Bron: De Bende van Nijvel en de CIA | Guy Bouten
Rebecq:
Farcy had ook nog een huis in Rebecq-Rognon, in de Chemin Royal nummer 13. Momenteel is het een ruïne overwoekerd door netels, struikgewas en dorre distels. Achter het huis ligt een grasveld van wel vijftig bij honderd meter. Zo'n kilometer van het huis ligt de Chaussée de Bruxelles waar Bendeleden vaak langsreden op weg naar het bos van Houssière aan de overkant. Op de kieslijst van de gemeente Rebecq-Rognon uit die periode komt Jacqueline Leclercq, de schoonzus van Farcy, voor als bewoonster van nummer 13.

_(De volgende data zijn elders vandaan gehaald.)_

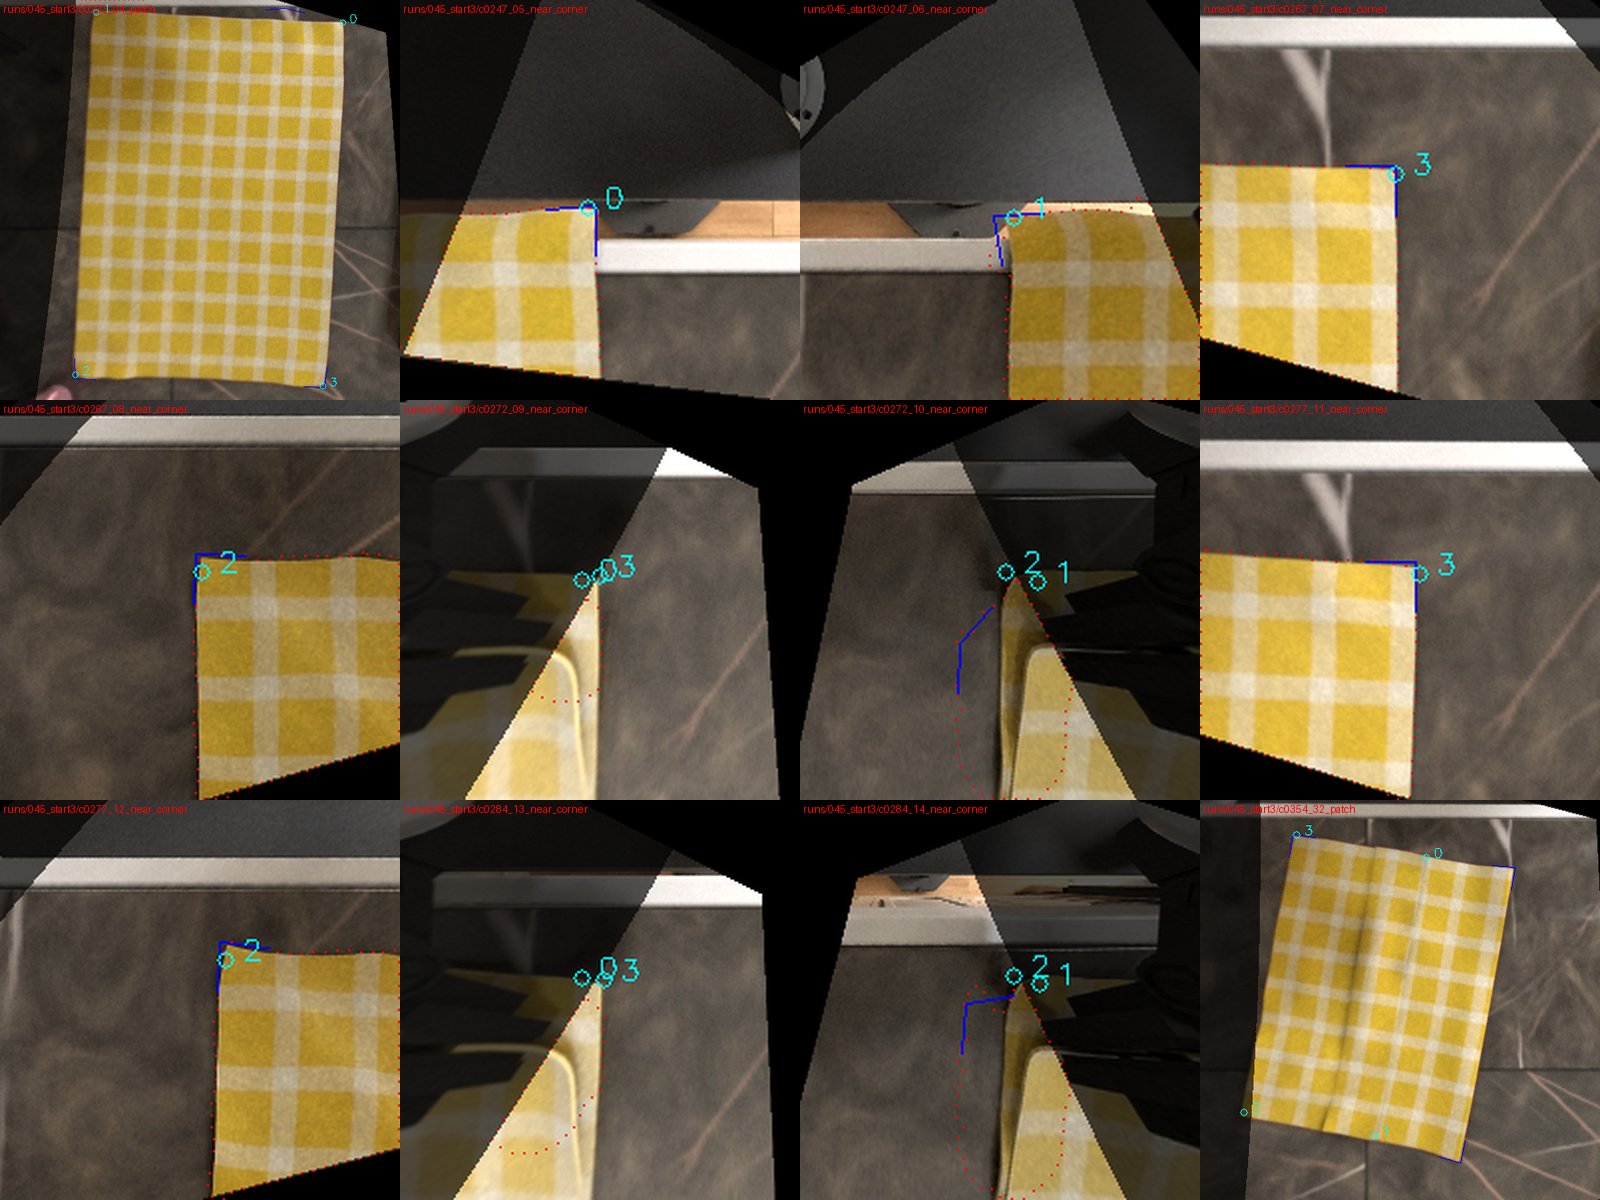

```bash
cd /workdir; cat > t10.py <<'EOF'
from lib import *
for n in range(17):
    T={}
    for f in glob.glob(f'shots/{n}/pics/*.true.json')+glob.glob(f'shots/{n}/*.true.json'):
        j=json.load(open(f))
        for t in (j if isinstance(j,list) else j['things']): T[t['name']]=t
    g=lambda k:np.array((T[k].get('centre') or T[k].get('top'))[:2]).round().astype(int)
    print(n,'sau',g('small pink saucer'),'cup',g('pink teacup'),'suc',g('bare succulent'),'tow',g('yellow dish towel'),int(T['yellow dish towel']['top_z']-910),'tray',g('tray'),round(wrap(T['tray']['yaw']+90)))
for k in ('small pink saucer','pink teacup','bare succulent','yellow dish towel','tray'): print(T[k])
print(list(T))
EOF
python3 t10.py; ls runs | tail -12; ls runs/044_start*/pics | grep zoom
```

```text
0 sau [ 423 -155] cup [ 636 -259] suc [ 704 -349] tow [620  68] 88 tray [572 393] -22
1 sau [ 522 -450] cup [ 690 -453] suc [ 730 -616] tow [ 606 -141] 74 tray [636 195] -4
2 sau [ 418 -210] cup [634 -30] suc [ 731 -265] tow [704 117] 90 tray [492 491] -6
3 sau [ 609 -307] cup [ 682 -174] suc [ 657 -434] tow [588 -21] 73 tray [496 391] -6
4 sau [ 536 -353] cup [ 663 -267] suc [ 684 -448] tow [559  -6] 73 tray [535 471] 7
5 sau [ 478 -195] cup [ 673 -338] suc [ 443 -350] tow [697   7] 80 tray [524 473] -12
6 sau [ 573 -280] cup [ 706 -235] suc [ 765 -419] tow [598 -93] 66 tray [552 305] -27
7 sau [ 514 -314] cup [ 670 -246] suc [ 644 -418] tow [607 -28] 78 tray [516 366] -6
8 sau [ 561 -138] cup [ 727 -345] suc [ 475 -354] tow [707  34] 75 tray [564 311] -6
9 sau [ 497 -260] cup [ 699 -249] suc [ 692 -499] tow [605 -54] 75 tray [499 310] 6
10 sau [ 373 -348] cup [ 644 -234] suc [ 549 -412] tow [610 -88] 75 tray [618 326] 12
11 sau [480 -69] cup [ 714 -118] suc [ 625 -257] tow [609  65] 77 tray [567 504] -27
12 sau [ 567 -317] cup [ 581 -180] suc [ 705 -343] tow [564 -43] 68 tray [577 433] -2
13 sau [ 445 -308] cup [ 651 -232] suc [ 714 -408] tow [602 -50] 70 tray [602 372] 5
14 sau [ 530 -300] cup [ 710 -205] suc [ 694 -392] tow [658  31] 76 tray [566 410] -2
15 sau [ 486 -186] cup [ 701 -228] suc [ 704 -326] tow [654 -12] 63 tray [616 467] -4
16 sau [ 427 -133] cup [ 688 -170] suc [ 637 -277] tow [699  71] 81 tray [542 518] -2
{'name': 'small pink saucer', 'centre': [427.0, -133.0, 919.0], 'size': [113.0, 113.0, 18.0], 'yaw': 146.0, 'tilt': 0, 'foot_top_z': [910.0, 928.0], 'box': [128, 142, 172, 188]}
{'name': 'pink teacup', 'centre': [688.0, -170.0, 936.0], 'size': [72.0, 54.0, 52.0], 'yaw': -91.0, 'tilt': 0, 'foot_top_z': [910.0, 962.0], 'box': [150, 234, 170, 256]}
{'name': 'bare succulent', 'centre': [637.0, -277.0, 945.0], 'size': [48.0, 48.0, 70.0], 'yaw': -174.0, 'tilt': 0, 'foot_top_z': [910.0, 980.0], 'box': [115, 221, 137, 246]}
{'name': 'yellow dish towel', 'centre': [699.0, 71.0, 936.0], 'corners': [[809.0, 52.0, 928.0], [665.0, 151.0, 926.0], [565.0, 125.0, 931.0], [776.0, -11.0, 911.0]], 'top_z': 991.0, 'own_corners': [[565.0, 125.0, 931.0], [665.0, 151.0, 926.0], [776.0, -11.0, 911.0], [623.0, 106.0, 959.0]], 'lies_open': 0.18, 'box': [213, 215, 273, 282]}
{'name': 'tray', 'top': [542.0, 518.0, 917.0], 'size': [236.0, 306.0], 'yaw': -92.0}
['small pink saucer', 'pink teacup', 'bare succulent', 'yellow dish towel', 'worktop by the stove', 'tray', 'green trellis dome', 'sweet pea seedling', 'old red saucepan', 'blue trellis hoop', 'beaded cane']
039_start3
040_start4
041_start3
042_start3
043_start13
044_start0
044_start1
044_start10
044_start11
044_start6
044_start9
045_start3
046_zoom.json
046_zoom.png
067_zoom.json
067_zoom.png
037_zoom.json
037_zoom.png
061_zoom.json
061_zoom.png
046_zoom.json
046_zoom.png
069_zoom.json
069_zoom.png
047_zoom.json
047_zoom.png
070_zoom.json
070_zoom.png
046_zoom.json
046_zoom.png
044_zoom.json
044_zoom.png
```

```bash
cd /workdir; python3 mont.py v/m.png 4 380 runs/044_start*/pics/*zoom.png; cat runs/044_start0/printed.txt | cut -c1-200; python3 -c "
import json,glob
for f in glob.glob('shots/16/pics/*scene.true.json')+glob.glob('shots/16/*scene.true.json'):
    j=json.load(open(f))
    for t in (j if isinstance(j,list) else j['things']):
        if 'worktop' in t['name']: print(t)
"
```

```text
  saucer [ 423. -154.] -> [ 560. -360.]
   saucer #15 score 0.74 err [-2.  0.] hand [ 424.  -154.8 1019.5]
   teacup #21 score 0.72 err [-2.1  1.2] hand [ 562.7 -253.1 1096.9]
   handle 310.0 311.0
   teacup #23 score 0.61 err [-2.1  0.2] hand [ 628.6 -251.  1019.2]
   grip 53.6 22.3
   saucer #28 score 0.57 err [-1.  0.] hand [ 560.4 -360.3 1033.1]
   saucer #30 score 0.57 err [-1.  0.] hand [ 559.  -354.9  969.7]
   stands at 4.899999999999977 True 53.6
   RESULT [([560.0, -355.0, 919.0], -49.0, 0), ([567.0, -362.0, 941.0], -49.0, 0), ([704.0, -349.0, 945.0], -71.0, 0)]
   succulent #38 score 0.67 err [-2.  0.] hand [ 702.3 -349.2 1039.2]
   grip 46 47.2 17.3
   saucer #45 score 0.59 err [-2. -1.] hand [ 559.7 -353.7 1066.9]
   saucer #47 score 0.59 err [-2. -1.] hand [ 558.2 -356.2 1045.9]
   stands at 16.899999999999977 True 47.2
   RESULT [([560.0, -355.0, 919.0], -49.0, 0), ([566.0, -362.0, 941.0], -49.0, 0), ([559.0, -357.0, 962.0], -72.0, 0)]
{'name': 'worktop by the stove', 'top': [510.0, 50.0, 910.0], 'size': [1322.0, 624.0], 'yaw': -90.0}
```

Een boer had volgende getuigenis: "Ja. Daar heeft een Fransman gewoond. Maar meestal verbleef er een vrouw met een hond. Een agressief beest. Je bleef beter uit zijn buurt. Veel beweging heb ik er nooit gezien. Onze boerderij ligt in vogelvlucht toch op een afstand van twee kilometer. Ik heb wel eens een helikopter weten landen op het grasveld achter de villa. Ook eens 's nachts. Ik dacht dat het om een noodstop ging. Eigenlijk was dit niet uitzonderlijk want naast het huis ligt een oliepijpleiding van de NAVO en er patrouilleren hier overdag regelmatig militaire helikopters. Tijdens de CCC-aanslagen werden die controles opgevoerd. Maar met die Fransman heb ik nooit contact gehad."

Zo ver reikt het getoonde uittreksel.